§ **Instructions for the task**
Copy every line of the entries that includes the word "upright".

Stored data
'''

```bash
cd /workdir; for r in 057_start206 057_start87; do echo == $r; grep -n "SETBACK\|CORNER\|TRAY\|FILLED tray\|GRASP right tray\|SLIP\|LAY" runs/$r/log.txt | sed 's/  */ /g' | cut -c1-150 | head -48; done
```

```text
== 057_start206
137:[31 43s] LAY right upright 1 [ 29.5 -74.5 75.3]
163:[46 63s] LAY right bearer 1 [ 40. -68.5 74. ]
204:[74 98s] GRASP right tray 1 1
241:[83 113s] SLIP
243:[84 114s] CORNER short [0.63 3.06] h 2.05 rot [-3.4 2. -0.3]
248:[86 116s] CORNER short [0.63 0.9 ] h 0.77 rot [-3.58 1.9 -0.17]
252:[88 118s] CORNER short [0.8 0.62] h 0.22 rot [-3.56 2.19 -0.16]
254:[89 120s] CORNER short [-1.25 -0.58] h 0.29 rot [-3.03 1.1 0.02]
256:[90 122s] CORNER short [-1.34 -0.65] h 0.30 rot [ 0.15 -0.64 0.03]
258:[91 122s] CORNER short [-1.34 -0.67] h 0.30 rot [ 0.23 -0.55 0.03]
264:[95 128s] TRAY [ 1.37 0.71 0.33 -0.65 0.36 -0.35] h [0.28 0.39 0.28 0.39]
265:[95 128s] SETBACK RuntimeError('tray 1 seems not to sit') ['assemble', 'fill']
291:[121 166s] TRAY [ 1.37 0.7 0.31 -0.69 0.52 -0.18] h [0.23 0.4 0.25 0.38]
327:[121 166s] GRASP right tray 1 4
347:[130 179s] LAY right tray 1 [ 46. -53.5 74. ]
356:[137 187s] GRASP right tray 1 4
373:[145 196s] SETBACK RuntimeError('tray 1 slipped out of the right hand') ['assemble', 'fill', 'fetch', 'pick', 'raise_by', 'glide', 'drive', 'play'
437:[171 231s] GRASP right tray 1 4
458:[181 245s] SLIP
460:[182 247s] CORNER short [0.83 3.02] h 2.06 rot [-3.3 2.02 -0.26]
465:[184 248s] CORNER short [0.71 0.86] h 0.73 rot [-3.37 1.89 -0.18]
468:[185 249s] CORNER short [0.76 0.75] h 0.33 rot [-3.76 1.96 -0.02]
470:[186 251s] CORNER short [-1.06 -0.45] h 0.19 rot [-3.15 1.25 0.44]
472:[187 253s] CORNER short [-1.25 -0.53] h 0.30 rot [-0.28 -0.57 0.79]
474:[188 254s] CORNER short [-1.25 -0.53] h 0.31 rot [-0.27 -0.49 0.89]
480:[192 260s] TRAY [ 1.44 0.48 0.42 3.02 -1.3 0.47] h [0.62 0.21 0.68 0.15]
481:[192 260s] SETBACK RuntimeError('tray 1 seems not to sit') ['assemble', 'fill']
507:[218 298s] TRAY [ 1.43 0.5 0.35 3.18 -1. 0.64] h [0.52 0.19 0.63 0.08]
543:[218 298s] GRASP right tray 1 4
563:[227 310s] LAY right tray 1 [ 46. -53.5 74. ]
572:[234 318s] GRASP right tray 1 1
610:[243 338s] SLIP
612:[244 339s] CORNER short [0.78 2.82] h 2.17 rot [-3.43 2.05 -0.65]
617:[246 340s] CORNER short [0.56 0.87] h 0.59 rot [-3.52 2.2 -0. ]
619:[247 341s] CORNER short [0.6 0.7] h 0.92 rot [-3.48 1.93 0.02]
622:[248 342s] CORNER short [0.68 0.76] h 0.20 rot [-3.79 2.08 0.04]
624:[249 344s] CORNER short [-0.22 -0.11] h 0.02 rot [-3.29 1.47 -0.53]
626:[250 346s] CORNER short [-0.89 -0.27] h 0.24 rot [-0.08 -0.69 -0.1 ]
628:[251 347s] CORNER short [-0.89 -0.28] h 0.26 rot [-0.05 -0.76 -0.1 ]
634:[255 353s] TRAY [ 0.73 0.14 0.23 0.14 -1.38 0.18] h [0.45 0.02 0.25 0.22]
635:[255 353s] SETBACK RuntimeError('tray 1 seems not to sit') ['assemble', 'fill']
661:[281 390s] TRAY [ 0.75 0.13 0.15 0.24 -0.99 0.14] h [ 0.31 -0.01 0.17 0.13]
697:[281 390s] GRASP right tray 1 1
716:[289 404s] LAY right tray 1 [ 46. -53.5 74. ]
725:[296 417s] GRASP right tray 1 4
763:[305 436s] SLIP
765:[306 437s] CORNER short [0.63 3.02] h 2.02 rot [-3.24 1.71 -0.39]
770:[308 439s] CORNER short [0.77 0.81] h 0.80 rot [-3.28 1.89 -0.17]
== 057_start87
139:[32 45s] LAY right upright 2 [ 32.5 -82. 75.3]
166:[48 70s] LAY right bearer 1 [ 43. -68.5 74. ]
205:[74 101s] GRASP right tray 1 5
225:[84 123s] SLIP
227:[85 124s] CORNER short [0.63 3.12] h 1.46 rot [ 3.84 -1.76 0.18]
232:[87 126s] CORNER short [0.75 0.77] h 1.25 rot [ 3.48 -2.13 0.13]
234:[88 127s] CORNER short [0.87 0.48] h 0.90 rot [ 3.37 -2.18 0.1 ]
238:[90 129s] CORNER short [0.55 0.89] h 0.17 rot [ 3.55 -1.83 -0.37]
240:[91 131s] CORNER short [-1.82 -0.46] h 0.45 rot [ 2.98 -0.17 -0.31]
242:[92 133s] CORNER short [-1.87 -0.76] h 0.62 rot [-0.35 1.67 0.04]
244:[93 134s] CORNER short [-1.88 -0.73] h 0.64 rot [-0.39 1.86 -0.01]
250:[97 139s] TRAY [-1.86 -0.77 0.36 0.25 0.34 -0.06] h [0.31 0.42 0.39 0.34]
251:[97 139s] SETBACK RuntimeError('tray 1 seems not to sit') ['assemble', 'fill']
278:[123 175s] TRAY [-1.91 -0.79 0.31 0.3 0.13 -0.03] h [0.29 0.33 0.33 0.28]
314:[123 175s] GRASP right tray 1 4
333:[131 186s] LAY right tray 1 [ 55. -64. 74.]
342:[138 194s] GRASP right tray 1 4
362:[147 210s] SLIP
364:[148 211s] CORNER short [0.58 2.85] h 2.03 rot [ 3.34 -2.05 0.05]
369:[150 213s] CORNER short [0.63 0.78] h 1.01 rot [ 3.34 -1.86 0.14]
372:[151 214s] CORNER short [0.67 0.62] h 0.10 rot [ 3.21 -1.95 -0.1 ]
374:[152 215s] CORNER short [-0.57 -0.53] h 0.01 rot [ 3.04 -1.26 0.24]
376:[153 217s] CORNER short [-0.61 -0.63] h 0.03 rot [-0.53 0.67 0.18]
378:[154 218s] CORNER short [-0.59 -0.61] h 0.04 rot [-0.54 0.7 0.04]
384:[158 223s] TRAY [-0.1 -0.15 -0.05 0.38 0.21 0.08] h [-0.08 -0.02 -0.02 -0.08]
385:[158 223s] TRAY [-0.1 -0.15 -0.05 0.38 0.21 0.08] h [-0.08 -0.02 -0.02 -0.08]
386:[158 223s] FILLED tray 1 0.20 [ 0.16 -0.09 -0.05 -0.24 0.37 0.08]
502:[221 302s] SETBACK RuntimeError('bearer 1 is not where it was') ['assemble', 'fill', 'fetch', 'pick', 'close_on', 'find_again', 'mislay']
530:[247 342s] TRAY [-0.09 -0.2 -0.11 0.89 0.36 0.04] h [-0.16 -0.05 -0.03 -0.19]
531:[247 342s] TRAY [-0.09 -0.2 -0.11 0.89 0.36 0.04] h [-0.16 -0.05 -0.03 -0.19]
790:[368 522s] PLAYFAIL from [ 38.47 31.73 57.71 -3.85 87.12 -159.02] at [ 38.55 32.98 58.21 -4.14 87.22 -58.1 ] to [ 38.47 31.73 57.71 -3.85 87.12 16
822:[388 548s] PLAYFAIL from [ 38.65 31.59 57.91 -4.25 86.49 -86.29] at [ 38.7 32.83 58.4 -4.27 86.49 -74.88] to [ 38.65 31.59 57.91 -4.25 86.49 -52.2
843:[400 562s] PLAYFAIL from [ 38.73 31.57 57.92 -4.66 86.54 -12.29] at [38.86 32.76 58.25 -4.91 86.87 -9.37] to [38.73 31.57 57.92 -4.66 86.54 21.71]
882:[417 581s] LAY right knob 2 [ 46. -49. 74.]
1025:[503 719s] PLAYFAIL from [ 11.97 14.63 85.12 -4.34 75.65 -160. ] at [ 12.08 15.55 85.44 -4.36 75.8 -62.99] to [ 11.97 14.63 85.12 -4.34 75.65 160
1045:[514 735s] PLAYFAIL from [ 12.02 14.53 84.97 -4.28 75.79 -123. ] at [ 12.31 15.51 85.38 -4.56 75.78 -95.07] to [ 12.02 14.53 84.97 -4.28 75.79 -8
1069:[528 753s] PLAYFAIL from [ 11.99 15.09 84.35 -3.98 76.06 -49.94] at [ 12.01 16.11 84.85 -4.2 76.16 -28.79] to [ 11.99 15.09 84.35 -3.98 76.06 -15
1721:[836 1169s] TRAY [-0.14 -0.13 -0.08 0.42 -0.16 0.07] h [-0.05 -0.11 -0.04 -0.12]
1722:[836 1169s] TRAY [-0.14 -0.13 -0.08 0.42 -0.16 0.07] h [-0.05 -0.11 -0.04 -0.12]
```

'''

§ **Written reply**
137:[31 43s] LAY right upright 1 [ 29.5 -74.5 75.3]
139:[32 45s] LAY right upright 2 [ 32.5 -82. 75.3]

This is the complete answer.